Mini and Economy class; debit or credit card;
FVMR; debit or credit card;
Passenger van (9 pers.); debit or credit card;
Van; cash, debit card, or credit card;
Your debit card is now welcome at Hertz in Europe. Here at Hertz we like to make renting a car personal. You decide what to drive and where to drive, and now you can choose how to pay.
We welcome debit cards across our European locations. We want your journey with us to be easy, so giving you options on how to pay puts you in the driving seat. No complicated processes – a simple deposit that works the same for credit cards as debit cards. Go your own way. Pay your own way.
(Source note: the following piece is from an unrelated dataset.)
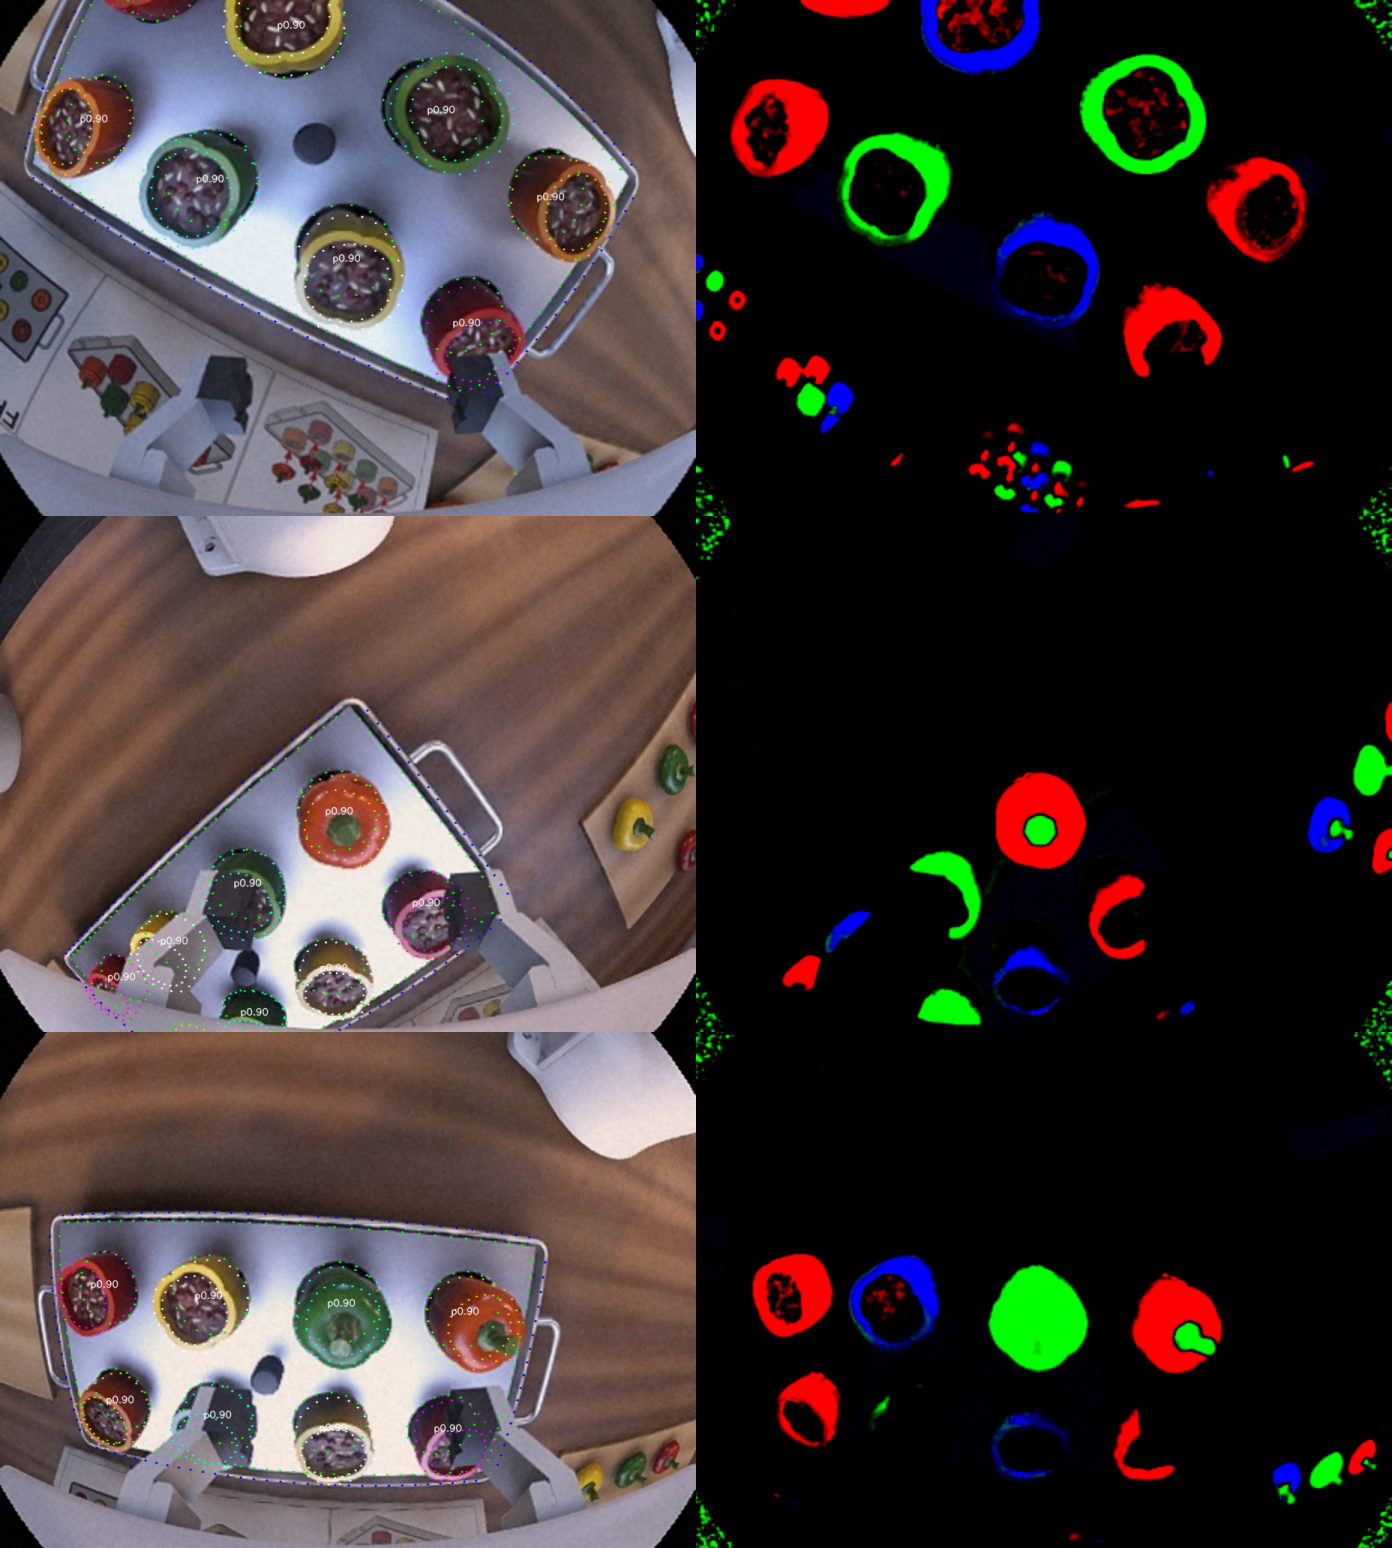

You never said your statement was just about airport car rentals. Over here that is very likely not the most common usage of rentals (and certainly if you exclude business travel and holidays), since airports are far between, but car rentals are all over the place, far away from those airports. You rent cars over here if you dont own a car and need transportation. Or if you have to move a large amount of items you rent a van.
Besides, you can simply take the bus or train from any airport to a real car rental which should be close by in any major city. Of course if you go do it in a business hub you will find scams for the average person. Does that sacrifice a little bit of convenience, sure. But if you buy all your water from street vendors at a tourist attraction we dont claim water is expensive.
I can see you are simply from a very different world, that of business travel, which is why your perspective is so different.
EDIT: And no, I didn’t use a mom and pop shop, I used the biggest car renter in my country (Netherlands) with over 130 locations.
I’ve literally rented cars in Greece using cash.
They do require some form of identification for obvious reasons, but that is about it.
None of the rental places required credit cards.